友達以上な関係


友達以上って、好きになったら辛いと思うんだ。

「今日の欠席はー・・・相沢と如月か?」
「また二人で雪だるまでも作ってんじゃないですかー」
「は?高校生で雪だるまはないでしょ・・・」
扉を挟んででも聞こえてくるざわついた声。
そんな事は一つも気にせず、私は隣の祐太に声をかけた。
「祐太?せーのっ、でドア開けるからね?」
「もちろん、皆の度肝抜いてやろうぜ!」
私は思いっきりドアを開いた。
「おっはよー!見てみて!雪だるまだよ!」
「すげーだろ!通学途中に愛葉と作ったんだぜ!」
えへん、とでも擬音語が聞こえてきそうなくらい胸を張る。
あれ?皆、口を開けてポカンとしてるよ。
写メ撮っちゃえー、パシャっと。
「祐太見てこれ!皆の間抜けな顔!」
「ぶはっ!最高だなこの写真!」
二人してお腹を抑えながら爆笑する。
どこからかプツンと音が聞こえた気がした。空耳かな?
「お前ら・・・遅刻はまぁいつものことだからイイとして。
その手に持っている雪の玉はなんだ・・・?」
わぉ、先生から炎が出てる気がする!
でもまぁ、気にしない!
「先生!見てくださいこれ!さっき愛葉と作ったんだぜ!」
「すごいでしょ!?軽く1時間はかかったと思うんで―――」
「お前ら二人!廊下に立ってろ!その雪だるまはこっちで処分する!」
廊下にポイッ放り投げられ、ピシャン!と音を立ててドアが閉まる。
数秒遅れて、ドアの向こうから大爆笑が聞こえてきた。
「愛葉、俺らなんか悪いことしたか?」
「んーん、全然。
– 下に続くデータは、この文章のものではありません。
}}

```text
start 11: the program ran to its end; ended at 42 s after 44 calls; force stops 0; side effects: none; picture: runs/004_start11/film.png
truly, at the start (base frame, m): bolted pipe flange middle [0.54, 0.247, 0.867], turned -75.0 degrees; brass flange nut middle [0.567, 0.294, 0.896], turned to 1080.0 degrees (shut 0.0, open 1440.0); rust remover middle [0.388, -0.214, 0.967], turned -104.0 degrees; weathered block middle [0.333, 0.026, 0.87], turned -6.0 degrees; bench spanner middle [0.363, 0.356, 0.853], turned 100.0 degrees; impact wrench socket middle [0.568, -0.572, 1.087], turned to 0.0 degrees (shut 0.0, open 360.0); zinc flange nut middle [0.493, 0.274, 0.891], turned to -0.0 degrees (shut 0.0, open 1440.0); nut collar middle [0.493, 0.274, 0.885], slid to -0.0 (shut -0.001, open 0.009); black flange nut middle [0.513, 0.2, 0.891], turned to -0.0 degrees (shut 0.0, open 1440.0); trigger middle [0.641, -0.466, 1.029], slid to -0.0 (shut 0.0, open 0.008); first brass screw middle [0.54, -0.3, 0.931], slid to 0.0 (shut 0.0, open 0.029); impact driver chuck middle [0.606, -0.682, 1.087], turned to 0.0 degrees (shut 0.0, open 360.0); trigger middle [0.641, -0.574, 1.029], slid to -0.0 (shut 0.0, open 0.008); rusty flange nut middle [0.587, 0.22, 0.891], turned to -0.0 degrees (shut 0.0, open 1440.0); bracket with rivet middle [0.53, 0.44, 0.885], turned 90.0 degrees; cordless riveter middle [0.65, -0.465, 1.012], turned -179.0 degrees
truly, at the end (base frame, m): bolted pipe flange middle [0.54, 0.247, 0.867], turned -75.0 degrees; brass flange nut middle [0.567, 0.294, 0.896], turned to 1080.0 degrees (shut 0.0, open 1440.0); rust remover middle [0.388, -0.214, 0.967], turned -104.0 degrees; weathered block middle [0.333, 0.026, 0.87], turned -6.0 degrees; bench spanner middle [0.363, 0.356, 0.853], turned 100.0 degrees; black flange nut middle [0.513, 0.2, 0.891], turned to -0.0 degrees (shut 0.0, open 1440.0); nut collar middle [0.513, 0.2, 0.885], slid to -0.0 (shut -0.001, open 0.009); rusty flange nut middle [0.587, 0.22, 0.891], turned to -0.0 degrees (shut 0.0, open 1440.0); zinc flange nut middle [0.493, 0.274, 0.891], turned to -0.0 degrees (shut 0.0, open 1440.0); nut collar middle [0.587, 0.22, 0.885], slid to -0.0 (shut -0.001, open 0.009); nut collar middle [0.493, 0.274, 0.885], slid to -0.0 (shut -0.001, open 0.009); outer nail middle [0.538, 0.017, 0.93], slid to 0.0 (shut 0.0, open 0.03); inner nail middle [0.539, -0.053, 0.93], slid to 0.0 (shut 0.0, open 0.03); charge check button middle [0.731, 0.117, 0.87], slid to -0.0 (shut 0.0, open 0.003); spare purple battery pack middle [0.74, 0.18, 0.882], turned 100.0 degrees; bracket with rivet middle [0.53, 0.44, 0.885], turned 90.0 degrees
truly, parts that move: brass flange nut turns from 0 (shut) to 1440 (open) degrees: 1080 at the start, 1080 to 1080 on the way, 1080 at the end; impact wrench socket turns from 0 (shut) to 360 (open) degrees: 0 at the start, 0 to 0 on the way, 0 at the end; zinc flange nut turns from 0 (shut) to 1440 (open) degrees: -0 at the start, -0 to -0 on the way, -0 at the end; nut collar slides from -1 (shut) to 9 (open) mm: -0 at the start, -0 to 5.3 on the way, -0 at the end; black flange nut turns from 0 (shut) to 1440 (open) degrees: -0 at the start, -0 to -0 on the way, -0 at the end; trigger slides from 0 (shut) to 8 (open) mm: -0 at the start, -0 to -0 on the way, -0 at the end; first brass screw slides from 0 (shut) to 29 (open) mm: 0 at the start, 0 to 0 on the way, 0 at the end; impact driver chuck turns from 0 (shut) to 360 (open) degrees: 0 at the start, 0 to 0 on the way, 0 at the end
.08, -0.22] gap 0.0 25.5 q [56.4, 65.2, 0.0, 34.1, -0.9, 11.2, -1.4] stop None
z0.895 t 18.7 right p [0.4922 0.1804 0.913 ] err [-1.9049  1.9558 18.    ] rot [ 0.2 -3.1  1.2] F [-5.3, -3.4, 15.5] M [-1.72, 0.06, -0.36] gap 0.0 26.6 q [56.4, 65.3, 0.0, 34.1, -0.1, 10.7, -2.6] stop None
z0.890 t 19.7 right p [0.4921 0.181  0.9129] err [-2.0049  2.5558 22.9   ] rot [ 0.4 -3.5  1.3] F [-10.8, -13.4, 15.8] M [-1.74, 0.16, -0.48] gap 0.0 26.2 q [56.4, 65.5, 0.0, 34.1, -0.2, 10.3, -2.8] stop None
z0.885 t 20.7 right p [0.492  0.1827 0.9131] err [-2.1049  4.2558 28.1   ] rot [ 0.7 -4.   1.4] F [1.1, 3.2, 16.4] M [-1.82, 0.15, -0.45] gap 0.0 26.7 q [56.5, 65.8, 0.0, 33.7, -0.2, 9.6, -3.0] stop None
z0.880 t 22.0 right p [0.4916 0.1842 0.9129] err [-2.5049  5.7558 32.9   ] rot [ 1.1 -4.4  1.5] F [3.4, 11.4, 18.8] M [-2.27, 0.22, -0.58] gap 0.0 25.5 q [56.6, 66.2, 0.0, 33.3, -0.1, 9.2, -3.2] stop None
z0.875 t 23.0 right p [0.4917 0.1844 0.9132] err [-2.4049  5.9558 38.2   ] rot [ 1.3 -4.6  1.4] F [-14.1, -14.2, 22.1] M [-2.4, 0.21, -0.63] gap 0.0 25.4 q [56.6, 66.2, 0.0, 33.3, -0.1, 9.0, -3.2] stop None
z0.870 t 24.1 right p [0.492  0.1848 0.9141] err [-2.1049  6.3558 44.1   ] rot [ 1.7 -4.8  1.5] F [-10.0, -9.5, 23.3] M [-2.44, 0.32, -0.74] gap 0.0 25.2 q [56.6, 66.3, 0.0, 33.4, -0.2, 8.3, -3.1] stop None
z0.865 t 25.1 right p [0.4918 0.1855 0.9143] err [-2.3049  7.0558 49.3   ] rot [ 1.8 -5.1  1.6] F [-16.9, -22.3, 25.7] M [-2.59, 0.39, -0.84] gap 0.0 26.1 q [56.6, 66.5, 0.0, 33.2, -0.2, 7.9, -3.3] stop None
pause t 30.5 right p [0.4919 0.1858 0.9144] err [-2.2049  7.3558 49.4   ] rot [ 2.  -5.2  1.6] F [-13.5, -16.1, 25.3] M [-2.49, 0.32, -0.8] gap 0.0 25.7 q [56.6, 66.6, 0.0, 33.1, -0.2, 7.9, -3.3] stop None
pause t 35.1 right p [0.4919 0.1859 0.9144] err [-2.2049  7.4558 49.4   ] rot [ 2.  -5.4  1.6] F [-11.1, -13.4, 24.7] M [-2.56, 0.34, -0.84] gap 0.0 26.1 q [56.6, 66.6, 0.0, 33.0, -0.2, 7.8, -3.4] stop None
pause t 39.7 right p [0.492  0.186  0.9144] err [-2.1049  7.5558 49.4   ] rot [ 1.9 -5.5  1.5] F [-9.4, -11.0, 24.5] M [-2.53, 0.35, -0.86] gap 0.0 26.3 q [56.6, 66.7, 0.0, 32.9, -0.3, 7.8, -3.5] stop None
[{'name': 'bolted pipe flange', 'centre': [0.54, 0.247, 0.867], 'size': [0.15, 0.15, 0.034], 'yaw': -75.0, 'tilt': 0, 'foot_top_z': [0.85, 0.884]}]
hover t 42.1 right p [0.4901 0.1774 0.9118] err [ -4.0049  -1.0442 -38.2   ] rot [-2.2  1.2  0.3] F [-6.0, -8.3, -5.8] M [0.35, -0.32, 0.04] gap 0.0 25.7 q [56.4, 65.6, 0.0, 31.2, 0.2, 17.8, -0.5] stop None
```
全く。これっぽっちも。」
せっかく作った雪だるまも没収され、私たちのテンションはダダ下がりだ。
しばしの沈黙が流れる。
「・・・愛葉」
「・・・なに、祐太」
「暇だよな?」
「暇だね」
そこまで会話を交わすと、くすっと笑って走り出した。
「お前らー!戻ってこいー!」
遠くで先生の怒鳴り声が聞こえる。
そんなもん、怖くもないもんねっ!
「やーい!俺らが黙って立ってられると思うか!」
「そうだそうだ!このままスタバ行っちゃうもんね!」
二人で全力疾走しながら、昇降口へ向かい靴を履き替える。
外に出ると、先生の声も聞こえなくなり静かだった。
「んー、愛葉。どこ行こうか」
「どこでもいー。ていうか・・・明日学校いけないね・・・」
「はは・・・そうだな・・・」
明日学校に行ったら確実に指導室送りだ。
今年何回目だよもう。確実に10回は超えてるからね。
「ま、二人一緒なら怖くないだろ!」
「それもそっか!」
私たちは笑い合うと、どこへ行くわけでもなく歩き出した。